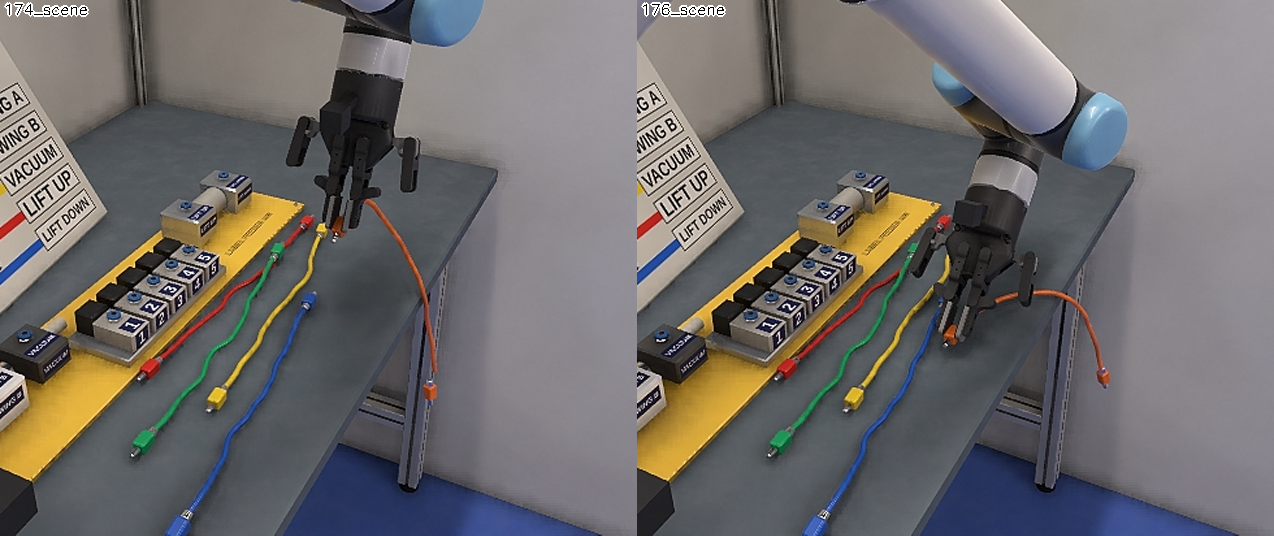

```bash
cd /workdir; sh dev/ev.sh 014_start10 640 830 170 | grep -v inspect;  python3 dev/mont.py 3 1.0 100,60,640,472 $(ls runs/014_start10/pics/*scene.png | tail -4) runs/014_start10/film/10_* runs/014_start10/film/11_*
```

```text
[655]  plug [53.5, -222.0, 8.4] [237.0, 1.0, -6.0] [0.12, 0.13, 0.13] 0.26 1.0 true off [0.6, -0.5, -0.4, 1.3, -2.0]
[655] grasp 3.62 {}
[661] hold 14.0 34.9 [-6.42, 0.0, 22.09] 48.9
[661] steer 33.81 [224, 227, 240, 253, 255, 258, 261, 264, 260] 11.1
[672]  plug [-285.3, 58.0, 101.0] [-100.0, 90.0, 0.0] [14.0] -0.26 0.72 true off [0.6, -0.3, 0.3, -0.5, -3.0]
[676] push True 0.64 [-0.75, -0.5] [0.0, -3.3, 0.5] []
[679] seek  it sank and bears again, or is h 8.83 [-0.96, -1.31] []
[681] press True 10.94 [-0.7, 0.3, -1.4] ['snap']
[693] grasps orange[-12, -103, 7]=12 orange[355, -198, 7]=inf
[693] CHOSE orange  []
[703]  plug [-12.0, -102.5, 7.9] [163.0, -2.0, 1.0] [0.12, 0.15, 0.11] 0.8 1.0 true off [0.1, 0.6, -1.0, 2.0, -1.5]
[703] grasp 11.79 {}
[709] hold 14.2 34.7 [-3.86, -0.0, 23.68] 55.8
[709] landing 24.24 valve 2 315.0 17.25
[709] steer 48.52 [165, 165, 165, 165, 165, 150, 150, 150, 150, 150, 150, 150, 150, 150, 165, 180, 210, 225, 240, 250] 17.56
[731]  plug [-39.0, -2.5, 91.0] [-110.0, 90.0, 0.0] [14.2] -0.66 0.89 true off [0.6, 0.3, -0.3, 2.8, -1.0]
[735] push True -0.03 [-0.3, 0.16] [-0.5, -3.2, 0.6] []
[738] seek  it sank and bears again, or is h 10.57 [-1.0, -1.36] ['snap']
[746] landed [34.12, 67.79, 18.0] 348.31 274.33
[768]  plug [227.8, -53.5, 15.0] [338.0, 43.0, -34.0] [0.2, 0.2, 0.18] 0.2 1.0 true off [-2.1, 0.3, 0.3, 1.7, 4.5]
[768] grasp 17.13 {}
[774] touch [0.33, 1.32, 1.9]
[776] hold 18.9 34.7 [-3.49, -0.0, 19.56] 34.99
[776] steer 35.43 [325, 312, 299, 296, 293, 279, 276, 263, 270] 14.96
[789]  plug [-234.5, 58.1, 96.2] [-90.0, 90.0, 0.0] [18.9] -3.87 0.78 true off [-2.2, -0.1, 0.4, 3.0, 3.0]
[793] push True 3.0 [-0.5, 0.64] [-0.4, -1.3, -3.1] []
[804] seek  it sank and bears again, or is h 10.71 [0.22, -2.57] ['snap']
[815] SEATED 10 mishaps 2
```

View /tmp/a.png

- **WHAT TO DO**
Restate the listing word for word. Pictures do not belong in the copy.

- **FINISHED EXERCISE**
```bash
cd /workdir; sh dev/ev.sh 014_start10 640 830 170 | grep -v inspect;  python3 dev/mont.py 3 1.0 100,60,640,472 $(ls runs/014_start10/pics/*scene.png | tail -4) runs/014_start10/film/10_* runs/014_start10/film/11_*
```

```text
[655]  plug [53.5, -222.0, 8.4] [237.0, 1.0, -6.0] [0.12, 0.13, 0.13] 0.26 1.0 true off [0.6, -0.5, -0.4, 1.3, -2.0]
[655] grasp 3.62 {}
[661] hold 14.0 34.9 [-6.42, 0.0, 22.09] 48.9
[661] steer 33.81 [224, 227, 240, 253, 255, 258, 261, 264, 260] 11.1
[672]  plug [-285.3, 58.0, 101.0] [-100.0, 90.0, 0.0] [14.0] -0.26 0.72 true off [0.6, -0.3, 0.3, -0.5, -3.0]
[676] push True 0.64 [-0.75, -0.5] [0.0, -3.3, 0.5] []
[679] seek  it sank and bears again, or is h 8.83 [-0.96, -1.31] []
[681] press True 10.94 [-0.7, 0.3, -1.4] ['snap']
[693] grasps orange[-12, -103, 7]=12 orange[355, -198, 7]=inf
[693] CHOSE orange  []
[703]  plug [-12.0, -102.5, 7.9] [163.0, -2.0, 1.0] [0.12, 0.15, 0.11] 0.8 1.0 true off [0.1, 0.6, -1.0, 2.0, -1.5]
[703] grasp 11.79 {}
[709] hold 14.2 34.7 [-3.86, -0.0, 23.68] 55.8
[709] landing 24.24 valve 2 315.0 17.25
[709] steer 48.52 [165, 165, 165, 165, 165, 150, 150, 150, 150, 150, 150, 150, 150, 150, 165, 180, 210, 225, 240, 250] 17.56
[731]  plug [-39.0, -2.5, 91.0] [-110.0, 90.0, 0.0] [14.2] -0.66 0.89 true off [0.6, 0.3, -0.3, 2.8, -1.0]
[735] push True -0.03 [-0.3, 0.16] [-0.5, -3.2, 0.6] []
[738] seek  it sank and bears again, or is h 10.57 [-1.0, -1.36] ['snap']
[746] landed [34.12, 67.79, 18.0] 348.31 274.33
[768]  plug [227.8, -53.5, 15.0] [338.0, 43.0, -34.0] [0.2, 0.2, 0.18] 0.2 1.0 true off [-2.1, 0.3, 0.3, 1.7, 4.5]
[768] grasp 17.13 {}
[774] touch [0.33, 1.32, 1.9]
[776] hold 18.9 34.7 [-3.49, -0.0, 19.56] 34.99
[776] steer 35.43 [325, 312, 299, 296, 293, 279, 276, 263, 270] 14.96
[789]  plug [-234.5, 58.1, 96.2] [-90.0, 90.0, 0.0] [18.9] -3.87 0.78 true off [-2.2, -0.1, 0.4, 3.0, 3.0]
[793] push True 3.0 [-0.5, 0.64] [-0.4, -1.3, -3.1] []
[804] seek  it sank and bears again, or is h 10.71 [0.22, -2.57] ['snap']
[815] SEATED 10 mishaps 2
```

View /tmp/a.png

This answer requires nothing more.